MetaDIA: A DDA-free Database Reduction Strategy for DIA Human Gut Metaproteomics
Haonan Duan1,2, Zhibin Ning2, Zhongzhi Sun2
1Nanjing Women and Children's Healthcare Hospital, Women's Hospital of Nanjing Medical University, Nanjing 210004, China.
Genomics, Proteomics & Bioinformatics
|April 5, 2026
Summary
This study introduces MetaDIA, a new method for analyzing gut microbiome data. MetaDIA improves the speed and accuracy of identifying peptides in metaproteomics by reducing the search space.
Area of Science:
- Microbiology
- Metaproteomics
- Bioinformatics
Background:
- Gut microbiomes are complex, posing challenges for peptide identification in metaproteomics.
- Current data-independent acquisition (DIA) analysis relies on data-dependent acquisition (DDA) libraries, which are resource-intensive and limiting.
Purpose of the Study:
- To develop a novel strategy for reducing the search space in metaproteomics.
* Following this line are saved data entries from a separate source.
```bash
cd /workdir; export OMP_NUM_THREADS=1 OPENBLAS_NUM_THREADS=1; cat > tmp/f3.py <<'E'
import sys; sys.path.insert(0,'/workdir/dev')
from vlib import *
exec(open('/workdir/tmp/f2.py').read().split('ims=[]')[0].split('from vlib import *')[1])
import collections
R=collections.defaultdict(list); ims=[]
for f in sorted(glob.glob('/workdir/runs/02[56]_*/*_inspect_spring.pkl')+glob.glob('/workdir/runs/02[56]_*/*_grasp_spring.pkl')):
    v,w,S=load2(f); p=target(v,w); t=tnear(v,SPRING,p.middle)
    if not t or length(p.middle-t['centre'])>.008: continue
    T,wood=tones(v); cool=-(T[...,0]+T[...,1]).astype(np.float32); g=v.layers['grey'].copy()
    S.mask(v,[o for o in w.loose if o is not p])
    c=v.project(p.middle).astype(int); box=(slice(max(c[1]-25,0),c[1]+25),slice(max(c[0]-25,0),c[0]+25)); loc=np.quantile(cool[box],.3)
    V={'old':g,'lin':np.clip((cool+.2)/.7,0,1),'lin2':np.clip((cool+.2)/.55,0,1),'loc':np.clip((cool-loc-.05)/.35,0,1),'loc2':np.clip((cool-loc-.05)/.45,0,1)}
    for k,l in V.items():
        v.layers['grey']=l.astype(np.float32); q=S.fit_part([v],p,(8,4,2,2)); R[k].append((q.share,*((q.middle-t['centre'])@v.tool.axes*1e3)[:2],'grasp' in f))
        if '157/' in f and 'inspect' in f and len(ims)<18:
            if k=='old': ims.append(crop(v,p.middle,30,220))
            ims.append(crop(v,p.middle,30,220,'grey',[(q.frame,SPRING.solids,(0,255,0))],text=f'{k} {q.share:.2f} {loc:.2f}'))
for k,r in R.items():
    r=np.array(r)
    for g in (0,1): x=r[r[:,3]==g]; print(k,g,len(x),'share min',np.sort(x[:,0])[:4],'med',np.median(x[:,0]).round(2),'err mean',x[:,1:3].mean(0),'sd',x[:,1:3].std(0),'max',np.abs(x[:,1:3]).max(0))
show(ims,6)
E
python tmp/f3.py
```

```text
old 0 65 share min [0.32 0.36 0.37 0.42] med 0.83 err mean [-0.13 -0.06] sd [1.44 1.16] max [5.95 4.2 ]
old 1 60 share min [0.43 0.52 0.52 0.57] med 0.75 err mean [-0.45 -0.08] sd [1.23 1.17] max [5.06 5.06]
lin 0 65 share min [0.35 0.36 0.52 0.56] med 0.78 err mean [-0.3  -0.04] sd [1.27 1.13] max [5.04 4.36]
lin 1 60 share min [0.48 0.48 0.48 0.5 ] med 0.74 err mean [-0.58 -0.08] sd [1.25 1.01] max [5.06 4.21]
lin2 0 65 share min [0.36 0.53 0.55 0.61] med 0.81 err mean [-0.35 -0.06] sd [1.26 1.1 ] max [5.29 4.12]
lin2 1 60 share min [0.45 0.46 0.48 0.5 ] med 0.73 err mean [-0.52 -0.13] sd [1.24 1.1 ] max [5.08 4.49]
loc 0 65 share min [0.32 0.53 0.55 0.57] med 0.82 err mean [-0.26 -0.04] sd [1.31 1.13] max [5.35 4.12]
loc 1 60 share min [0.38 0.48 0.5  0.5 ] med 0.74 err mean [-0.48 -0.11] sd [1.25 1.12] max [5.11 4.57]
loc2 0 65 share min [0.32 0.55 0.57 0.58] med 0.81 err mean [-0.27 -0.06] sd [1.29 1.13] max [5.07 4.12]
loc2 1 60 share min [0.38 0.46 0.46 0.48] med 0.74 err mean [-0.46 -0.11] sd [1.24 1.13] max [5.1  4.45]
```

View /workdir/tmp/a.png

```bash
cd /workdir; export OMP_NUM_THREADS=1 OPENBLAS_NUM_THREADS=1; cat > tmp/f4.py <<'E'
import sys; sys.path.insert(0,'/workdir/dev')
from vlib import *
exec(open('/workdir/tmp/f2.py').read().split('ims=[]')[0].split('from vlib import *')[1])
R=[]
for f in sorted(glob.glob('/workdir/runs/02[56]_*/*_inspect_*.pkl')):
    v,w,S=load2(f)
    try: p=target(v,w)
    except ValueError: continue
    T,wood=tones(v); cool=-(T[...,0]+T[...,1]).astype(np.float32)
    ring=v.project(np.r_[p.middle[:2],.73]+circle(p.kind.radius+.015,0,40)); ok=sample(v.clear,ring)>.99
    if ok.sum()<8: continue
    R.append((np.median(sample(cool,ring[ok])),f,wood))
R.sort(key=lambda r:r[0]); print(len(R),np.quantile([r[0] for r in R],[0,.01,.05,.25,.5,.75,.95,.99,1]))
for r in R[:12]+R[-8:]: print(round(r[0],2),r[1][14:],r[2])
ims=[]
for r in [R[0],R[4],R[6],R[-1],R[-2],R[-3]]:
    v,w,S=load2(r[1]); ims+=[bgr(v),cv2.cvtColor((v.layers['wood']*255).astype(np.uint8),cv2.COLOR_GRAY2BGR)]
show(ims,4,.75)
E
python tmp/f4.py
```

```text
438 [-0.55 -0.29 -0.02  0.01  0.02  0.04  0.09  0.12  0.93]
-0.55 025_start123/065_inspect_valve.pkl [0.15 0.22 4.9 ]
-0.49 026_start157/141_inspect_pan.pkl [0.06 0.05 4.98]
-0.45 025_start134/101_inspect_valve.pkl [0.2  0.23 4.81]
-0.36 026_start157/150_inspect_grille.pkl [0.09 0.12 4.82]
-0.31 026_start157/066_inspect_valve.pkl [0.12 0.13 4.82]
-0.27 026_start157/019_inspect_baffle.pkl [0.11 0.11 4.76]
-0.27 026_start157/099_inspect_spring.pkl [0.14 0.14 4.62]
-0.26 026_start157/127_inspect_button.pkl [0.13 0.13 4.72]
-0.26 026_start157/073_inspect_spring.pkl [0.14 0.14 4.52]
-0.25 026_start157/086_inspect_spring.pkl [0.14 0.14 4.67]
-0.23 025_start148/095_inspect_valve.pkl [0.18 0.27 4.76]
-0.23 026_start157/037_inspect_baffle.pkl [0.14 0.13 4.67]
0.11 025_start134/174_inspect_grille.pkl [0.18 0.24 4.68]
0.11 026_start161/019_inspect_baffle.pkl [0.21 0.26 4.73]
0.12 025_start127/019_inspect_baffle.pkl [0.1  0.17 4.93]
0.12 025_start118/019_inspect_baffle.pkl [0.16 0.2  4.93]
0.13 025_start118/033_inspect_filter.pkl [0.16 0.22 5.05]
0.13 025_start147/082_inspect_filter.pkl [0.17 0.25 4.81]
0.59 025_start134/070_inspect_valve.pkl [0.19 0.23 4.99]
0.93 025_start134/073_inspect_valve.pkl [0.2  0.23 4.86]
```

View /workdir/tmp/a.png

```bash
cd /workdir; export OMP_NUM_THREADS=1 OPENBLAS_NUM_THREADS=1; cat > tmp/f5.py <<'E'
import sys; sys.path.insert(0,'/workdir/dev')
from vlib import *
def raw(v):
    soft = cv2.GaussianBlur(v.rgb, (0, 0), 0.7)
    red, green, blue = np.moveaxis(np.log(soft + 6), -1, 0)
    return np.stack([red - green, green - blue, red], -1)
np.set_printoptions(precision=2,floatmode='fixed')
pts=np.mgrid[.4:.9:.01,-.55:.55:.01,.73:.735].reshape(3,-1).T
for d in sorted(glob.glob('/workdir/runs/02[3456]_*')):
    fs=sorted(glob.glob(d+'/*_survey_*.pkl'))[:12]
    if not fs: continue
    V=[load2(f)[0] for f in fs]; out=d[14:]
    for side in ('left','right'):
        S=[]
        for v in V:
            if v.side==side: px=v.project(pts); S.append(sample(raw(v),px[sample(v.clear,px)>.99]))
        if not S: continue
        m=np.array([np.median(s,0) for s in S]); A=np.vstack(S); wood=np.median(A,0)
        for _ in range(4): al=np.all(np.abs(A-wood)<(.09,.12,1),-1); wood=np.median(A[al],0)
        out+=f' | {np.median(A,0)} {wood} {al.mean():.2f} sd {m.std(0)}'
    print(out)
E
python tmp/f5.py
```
- To create an efficient workflow for analyzing DIA microbiome data without DDA assistance.
Main Methods:
- Utilized species and functional abundance information to score and prioritize peptides.
- Developed the MetaDIA workflow for DIA metaproteomics data analysis.
- Created a reduced, sufficient database for DIA data searching.
Main Results:
- MetaDIA successfully reduced the search space for metaproteomics.
- The workflow demonstrated strong consistency with traditional DDA-based library approaches.
- Achieved comparable protein and functional level identifications.
Conclusions:
- MetaDIA offers an efficient, DDA-independent approach for metaproteomics.
- This method enhances the application of DIA in microbiome research.
- MetaDIA is available as an open-source project.